11月22日が「いい夫婦の日」と提唱されたのは、昭和の終わりの1988年のことで、1998年に「いい夫婦の日」をすすめる会が設立され、その普及が推進されるようになったらしい。結構な歴史があるようだ。
今月下旬の3連休には、娘夫婦が滋賀から孫娘3人を連れて帰省してくることになっている。秋晴れの今日は、朝から布団を干すなど受け入れの準備を進めていたところだ。
まだ「いい夫婦の日」など無かった1986年11月の3連休、愛車のシルビアで東京から京都へ長距離ドライブした。往路は中央高速、復路は東名高速を利用した。
京都はちょうど紅葉狩りのシーズンで混雑していた。天気も好く往路は楽しかった。名古屋あたりから「尾張小牧」ナンバーでマナーの悪い車が多くなった。大阪の「泉」ナンバーのようなものかと思った。
朝一に東京を出て夕方には京都に着いた。文学部・大学院に進んでいた友人のMさん(2浪で年上だから「さん」付けで呼んでいたが、特に敬意はない)の下宿に泊めてもらえばいいか ……などと安易に考えていた。携帯電話がない当時、事前に連絡はしていなかった。

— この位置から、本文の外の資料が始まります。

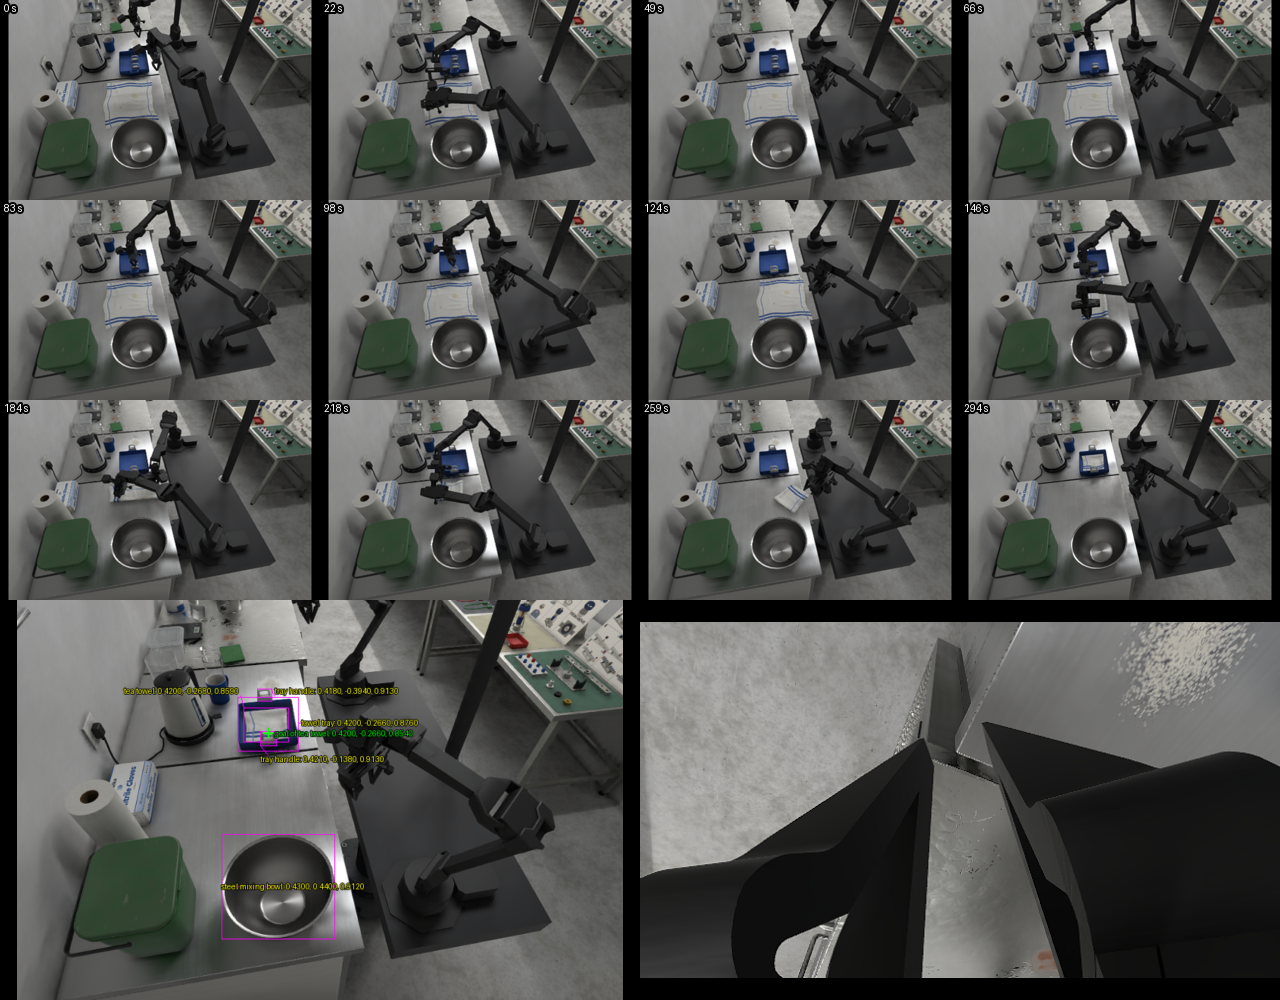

その頃、土日がちゃんと休めるかさえ直前までわからなかった。それくらい業務に追われていた。京都に着いてMの下宿に電話したものの ……、案の定つかまらなかった。仕方なく、よく行った一乗寺のパチンコ屋に車を停めて炉端焼き「京八」で飲むことにした。
「京八」のマスター、ママさんとは数年ぶりだった、お元気な声を聞くことができ、会社のことや仕事のことなどを話した。マスター、ママさんから「○○ちゃん!早よう京都支店に転勤にならはって交際費をうちでたくさん使こうてよ!」と言われた。
結局、その夜はパチンコ店の駐車場でシルビアで車中泊した。車に毛布だけは積んでいた。
翌朝、Mに連絡が取れた。特に観光地に行くわけでもなく、学生街をぶらぶらし大学の中を歩いたり、よく通った喫茶店に顔を出したりした。
Mに「麻雀したいねぇ~?」と言うとMは面子を探し始めた。Mの文学部大学院の友人一人が見つかった。もう一人がなかなか見つからなかった。午後3時頃 ……、部屋の外にあったMの下宿の電話が鳴った。Mが驚いた顔をして戻ってきた。
Mが私に言った。「○○!電話誰からやったと思う ……?なんとKやでっ!」と言った。私は「えっ!」と驚いた。
Kは同郷の友人で、飲み・麻雀の仲間である。経済学部(E1)から三井物産に進み、石炭部門に配属されていた。東京でもKとはよく遊びよく飲んだ。彼は本山ゼミのOB会でたまたま京都に来ていたらしい。千載一遇の面子の自模り方だった。場所は吉田神社そばの雀荘「イワタケ」になった。
この時の麻雀の結果は定かでない。ただ、混一色系の三倍満を聴牌ったものの感情的にリーチを掛けてしまい和了できなかった悔しい記憶が残っている。
その夜、Kと私はMの下宿に泊まり、Kは翌日新幹線で、私は車で東京に戻った。帰りの東名高速は東京に近づくにつれて渋滞し地獄を見た。寮に帰り着いたのは午前様だった。
雀荘「イワタケ」はネットによると閉店したらしい。私が在学中、京大の学園祭「11月祭」のパンフレットに「イワタケ」の広告が載っていた。その広告のキャッチコピーが記憶に残っている。「授業が済んだら ……、イワタケ!」。何とも嫌味な文言である。
Kとは、私が福岡にUターンしてからも親交が続いていたが、彼がオーストラリアに転勤になったことなどから疎遠になっていた。今春、教養部(E2)のグループLINEの中で、彼が昨年亡くなっていたことを知った。辛い話ではあるが、今はただご冥福をお祈りするばかりである。